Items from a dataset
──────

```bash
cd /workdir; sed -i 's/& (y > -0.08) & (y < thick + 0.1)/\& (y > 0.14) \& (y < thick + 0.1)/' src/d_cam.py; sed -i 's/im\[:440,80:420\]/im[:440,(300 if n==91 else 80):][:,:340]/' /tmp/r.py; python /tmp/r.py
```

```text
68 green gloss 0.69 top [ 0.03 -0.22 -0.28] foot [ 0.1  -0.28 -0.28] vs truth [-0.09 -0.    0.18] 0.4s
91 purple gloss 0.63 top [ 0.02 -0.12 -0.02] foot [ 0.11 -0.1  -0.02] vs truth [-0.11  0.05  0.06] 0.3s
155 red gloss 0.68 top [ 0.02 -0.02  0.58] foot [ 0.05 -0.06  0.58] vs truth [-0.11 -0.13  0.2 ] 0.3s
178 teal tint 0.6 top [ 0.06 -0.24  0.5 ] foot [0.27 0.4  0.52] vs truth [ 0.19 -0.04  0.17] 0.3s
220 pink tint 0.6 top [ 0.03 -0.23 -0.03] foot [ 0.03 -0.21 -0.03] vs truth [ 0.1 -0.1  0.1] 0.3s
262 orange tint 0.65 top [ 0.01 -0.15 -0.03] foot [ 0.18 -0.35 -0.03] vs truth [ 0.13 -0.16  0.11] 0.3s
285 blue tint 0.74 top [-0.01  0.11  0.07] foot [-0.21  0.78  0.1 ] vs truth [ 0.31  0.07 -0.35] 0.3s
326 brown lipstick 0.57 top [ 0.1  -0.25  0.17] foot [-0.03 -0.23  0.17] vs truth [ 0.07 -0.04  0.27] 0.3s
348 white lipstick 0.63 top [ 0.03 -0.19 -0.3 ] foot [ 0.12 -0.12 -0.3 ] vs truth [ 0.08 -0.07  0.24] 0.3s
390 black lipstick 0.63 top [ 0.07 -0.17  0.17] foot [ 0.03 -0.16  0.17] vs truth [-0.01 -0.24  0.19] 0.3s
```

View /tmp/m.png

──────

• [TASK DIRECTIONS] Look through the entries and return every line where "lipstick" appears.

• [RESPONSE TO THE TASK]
326 brown lipstick 0.57 top [ 0.1  -0.25  0.17] foot [-0.03 -0.23  0.17] vs truth [ 0.07 -0.04  0.27] 0.3s
348 white lipstick 0.63 top [ 0.03 -0.19 -0.3 ] foot [ 0.12 -0.12 -0.3 ] vs truth [ 0.08 -0.07  0.24] 0.3s
390 black lipstick 0.63 top [ 0.07 -0.17  0.17] foot [ 0.03 -0.16  0.17] vs truth [-0.01 -0.24  0.19] 0.3s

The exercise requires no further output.